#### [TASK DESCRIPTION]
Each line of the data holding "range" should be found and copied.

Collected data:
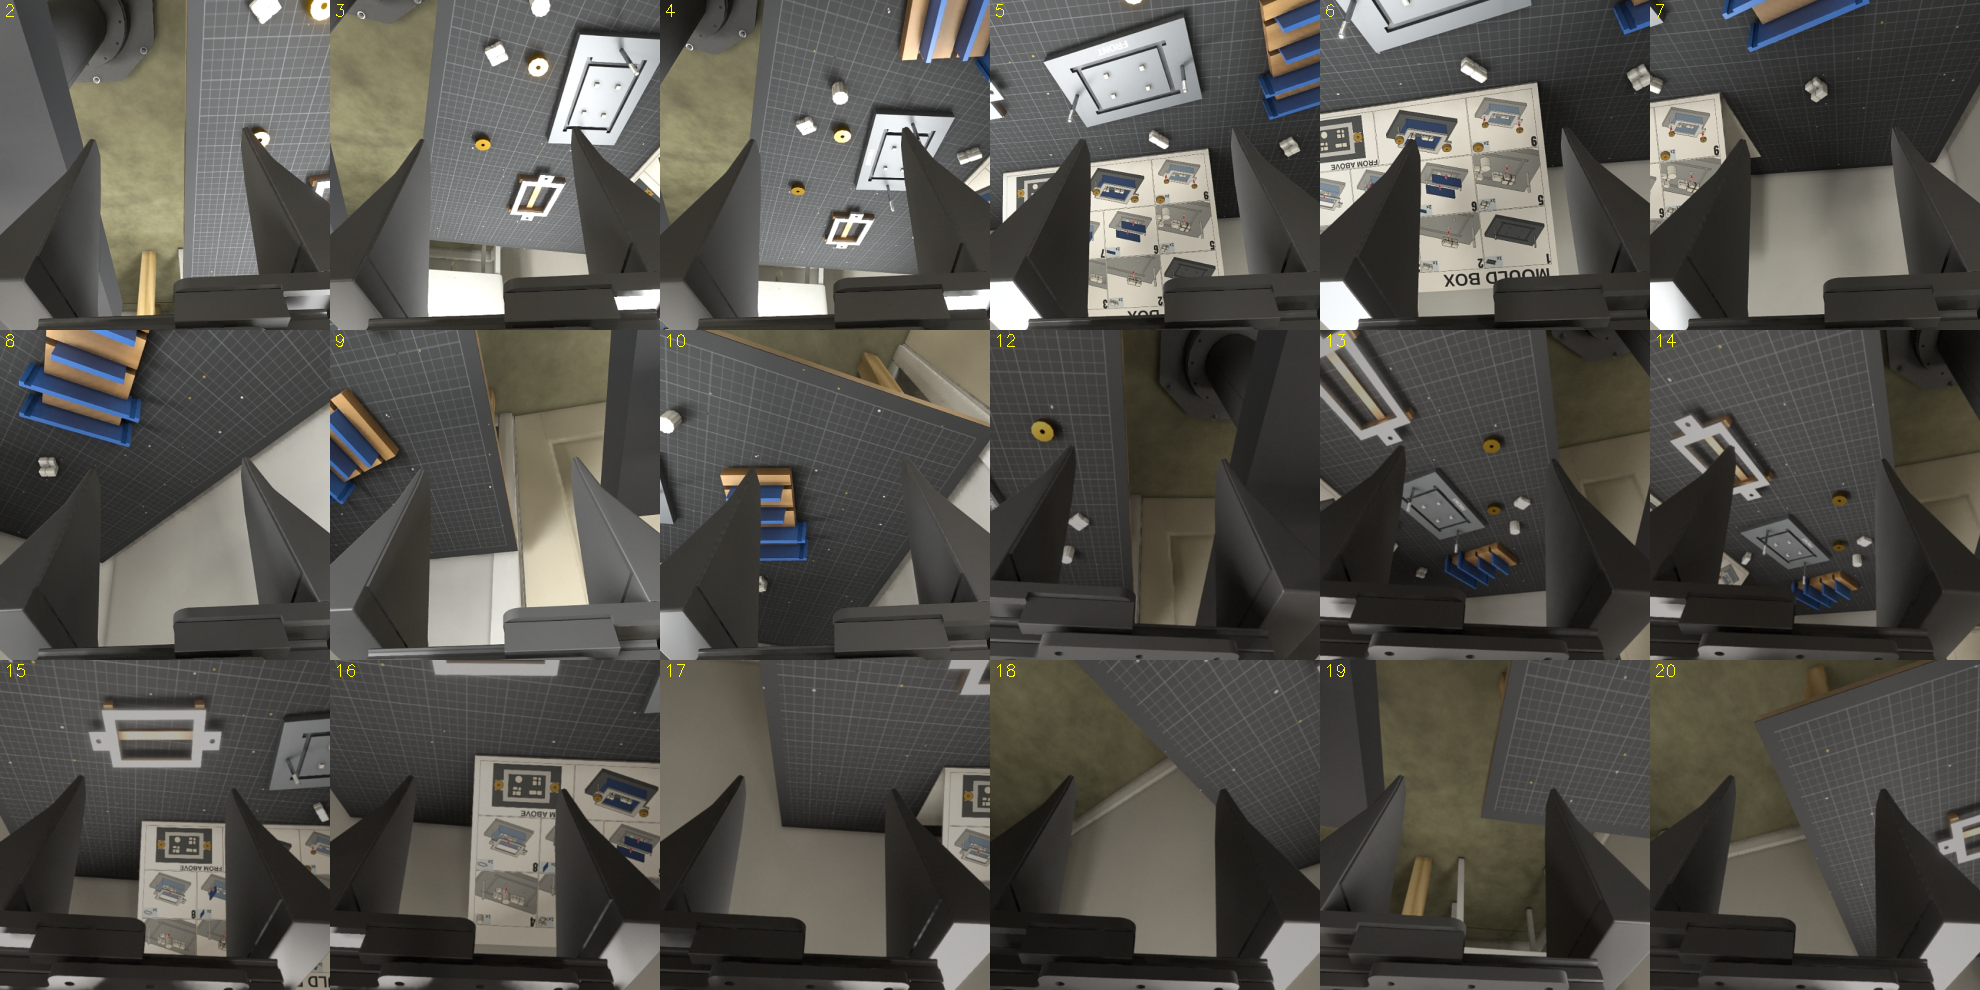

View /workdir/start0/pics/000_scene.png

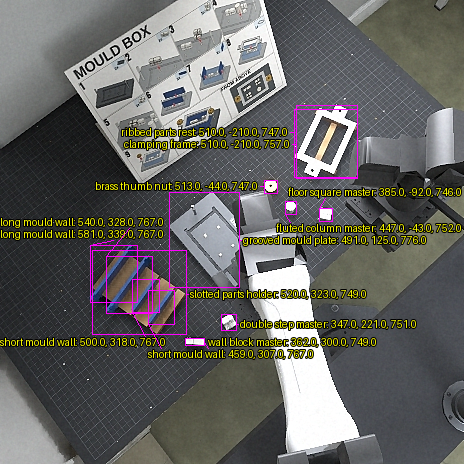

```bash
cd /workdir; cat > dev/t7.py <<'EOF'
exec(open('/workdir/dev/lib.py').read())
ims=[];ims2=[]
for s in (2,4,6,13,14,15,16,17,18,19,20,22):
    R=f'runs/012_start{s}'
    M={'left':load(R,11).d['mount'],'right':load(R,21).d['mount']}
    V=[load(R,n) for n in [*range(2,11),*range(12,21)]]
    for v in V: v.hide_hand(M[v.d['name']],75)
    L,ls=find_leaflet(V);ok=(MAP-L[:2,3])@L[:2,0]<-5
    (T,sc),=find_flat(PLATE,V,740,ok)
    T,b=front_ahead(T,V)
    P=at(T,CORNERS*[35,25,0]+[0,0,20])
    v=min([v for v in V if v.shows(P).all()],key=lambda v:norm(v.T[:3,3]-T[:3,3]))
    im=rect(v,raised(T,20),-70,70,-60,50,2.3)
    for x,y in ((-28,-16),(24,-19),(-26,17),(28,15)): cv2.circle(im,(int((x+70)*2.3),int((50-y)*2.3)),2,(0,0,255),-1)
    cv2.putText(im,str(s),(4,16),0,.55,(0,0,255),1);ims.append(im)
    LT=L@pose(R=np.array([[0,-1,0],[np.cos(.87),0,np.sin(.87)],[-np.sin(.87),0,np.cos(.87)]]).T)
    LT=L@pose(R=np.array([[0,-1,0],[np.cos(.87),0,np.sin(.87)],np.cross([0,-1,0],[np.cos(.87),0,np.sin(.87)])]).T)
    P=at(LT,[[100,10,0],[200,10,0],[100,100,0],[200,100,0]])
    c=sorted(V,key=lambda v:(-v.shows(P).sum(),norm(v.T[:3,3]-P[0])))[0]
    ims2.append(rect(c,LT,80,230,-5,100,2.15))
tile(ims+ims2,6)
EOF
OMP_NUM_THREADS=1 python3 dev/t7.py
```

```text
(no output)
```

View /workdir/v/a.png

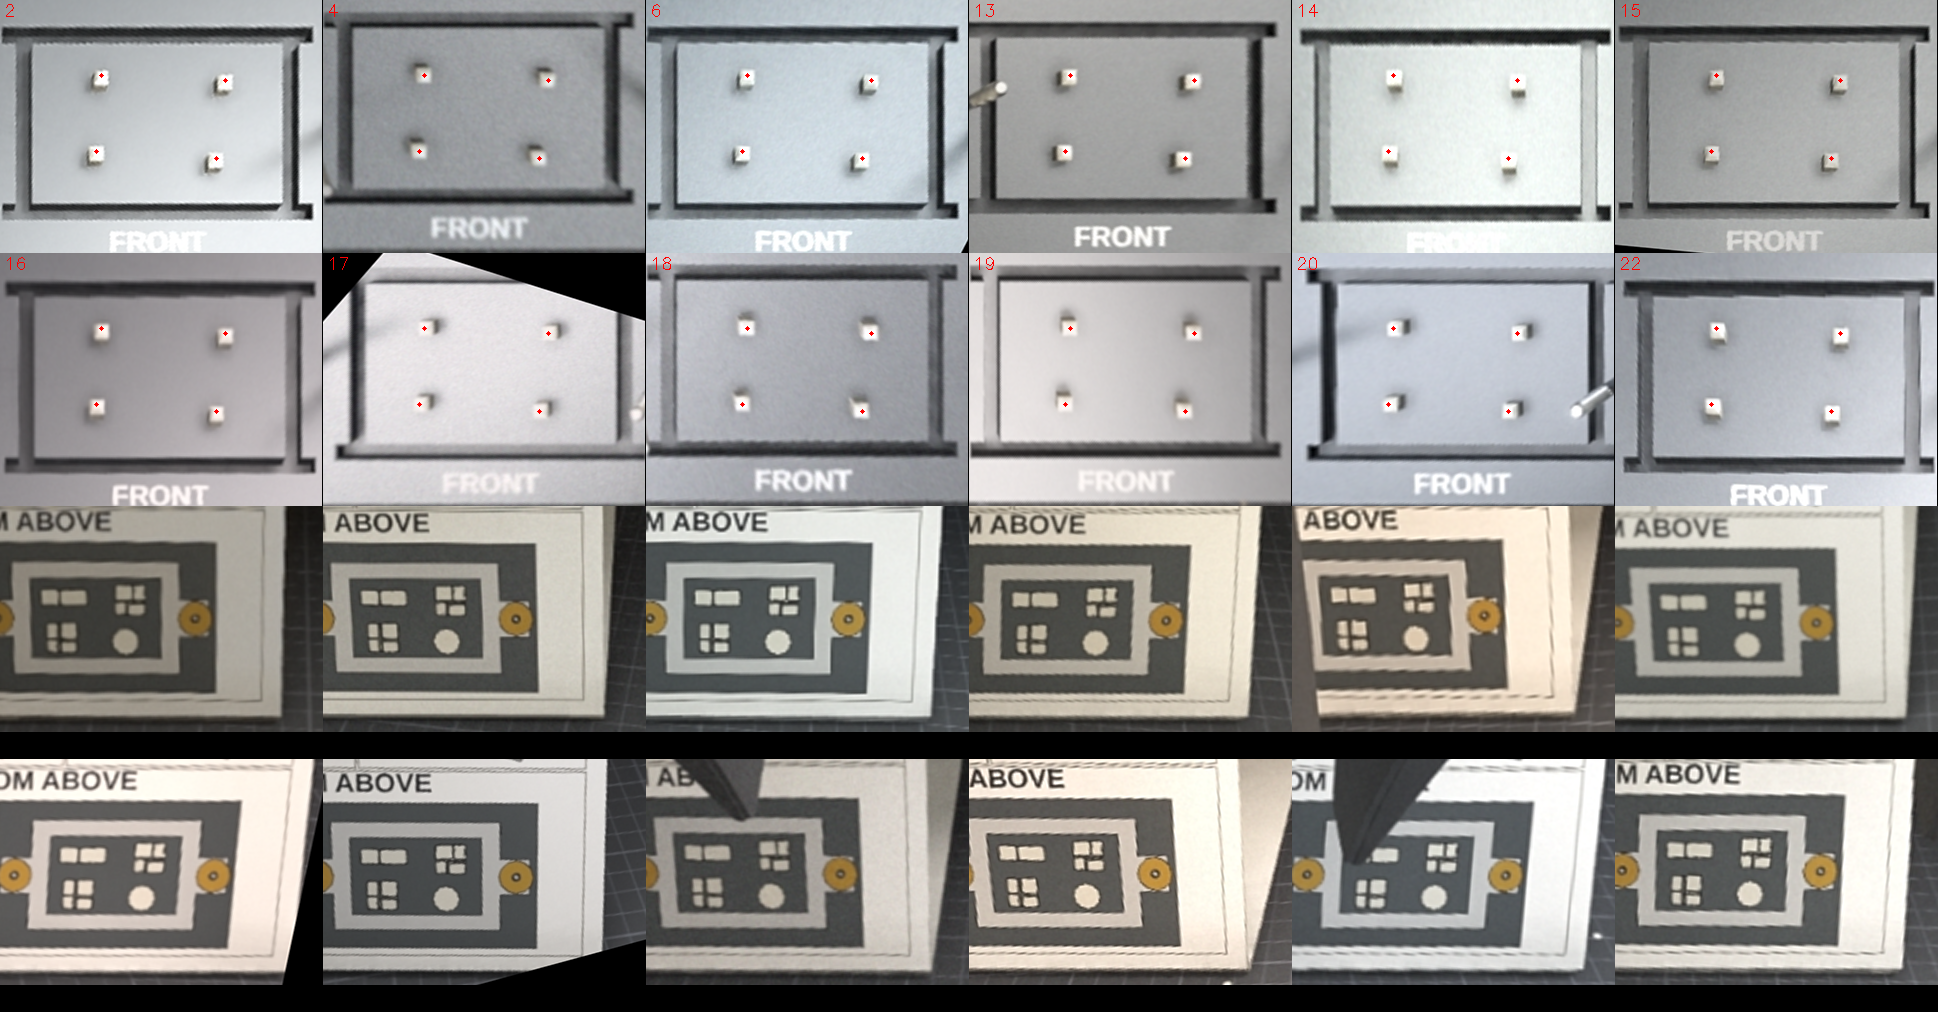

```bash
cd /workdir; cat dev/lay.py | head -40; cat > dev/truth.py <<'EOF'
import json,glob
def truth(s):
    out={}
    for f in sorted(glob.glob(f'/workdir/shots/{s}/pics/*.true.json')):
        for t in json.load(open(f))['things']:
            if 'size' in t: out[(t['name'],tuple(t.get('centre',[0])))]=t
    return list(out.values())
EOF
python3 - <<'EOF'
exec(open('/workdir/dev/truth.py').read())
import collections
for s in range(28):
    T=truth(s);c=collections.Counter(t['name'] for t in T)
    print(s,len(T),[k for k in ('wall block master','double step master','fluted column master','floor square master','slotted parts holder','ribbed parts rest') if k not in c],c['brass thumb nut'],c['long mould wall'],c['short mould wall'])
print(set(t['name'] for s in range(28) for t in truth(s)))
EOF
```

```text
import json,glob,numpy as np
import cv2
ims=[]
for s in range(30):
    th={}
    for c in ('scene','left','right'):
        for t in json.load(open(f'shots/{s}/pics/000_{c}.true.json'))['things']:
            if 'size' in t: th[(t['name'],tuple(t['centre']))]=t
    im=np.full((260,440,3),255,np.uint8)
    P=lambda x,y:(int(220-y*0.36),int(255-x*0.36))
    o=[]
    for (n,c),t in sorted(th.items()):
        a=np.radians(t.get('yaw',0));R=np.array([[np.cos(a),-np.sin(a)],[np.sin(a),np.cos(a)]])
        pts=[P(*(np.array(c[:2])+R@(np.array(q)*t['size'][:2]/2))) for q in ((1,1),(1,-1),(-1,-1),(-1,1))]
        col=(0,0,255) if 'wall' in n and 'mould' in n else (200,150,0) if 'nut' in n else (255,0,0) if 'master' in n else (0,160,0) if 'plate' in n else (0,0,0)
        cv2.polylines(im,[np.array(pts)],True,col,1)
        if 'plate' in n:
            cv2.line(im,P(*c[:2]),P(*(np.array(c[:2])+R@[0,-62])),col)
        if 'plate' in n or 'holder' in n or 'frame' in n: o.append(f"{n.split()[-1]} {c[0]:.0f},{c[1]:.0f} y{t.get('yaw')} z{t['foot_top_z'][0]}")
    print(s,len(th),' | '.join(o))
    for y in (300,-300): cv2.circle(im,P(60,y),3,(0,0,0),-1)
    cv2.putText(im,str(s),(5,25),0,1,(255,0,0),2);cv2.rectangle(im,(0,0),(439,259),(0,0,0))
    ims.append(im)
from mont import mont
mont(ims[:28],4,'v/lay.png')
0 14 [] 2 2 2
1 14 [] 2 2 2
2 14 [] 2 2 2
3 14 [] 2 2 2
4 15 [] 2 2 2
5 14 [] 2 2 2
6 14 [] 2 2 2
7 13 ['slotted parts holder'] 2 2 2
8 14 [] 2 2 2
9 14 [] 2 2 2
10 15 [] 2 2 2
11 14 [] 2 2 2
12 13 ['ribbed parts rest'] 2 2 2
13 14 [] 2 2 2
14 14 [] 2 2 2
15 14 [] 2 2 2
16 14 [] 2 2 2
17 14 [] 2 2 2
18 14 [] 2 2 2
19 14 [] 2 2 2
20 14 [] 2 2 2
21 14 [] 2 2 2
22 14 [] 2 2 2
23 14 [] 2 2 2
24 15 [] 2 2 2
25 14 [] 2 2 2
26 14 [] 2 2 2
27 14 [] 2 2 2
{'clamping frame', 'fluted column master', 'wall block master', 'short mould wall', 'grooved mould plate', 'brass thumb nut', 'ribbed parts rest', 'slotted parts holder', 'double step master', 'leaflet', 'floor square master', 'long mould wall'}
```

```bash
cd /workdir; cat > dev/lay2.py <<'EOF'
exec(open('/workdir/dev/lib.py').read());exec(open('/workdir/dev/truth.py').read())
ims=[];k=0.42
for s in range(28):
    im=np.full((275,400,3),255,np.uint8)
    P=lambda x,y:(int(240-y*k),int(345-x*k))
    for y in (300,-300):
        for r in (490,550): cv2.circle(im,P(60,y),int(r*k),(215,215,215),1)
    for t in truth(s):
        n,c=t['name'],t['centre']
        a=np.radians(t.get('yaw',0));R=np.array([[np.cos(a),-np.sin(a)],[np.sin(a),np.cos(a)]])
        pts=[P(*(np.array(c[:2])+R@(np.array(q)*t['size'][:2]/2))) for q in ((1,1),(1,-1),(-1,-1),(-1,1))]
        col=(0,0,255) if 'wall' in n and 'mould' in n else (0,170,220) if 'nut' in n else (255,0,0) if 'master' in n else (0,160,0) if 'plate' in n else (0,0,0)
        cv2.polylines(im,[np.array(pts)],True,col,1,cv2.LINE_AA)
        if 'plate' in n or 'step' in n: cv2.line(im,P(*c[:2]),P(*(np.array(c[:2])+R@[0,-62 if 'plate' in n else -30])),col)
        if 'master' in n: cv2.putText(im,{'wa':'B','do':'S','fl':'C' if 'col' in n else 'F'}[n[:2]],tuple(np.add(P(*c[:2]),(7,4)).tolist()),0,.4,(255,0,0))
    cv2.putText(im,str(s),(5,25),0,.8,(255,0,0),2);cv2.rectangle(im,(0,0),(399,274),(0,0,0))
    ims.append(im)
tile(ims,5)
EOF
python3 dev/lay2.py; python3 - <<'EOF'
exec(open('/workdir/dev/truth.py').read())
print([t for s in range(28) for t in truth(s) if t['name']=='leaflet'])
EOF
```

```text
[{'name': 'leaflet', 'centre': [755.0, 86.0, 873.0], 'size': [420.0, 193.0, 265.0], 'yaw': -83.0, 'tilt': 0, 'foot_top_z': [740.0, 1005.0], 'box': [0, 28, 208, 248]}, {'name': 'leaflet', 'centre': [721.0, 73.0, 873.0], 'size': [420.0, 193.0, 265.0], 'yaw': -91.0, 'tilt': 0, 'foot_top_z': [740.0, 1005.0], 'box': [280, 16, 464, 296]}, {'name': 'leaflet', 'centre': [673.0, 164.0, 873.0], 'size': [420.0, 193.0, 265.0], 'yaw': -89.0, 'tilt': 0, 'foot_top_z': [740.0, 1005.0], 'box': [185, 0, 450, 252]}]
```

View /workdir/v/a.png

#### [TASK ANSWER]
    V=[load(R,n) for n in [*range(2,11),*range(12,21)]]
for s in range(28):
print(set(t['name'] for s in range(28) for t in truth(s)))
for s in range(30):
for s in range(28):
print([t for s in range(28) for t in truth(s) if t['name']=='leaflet'])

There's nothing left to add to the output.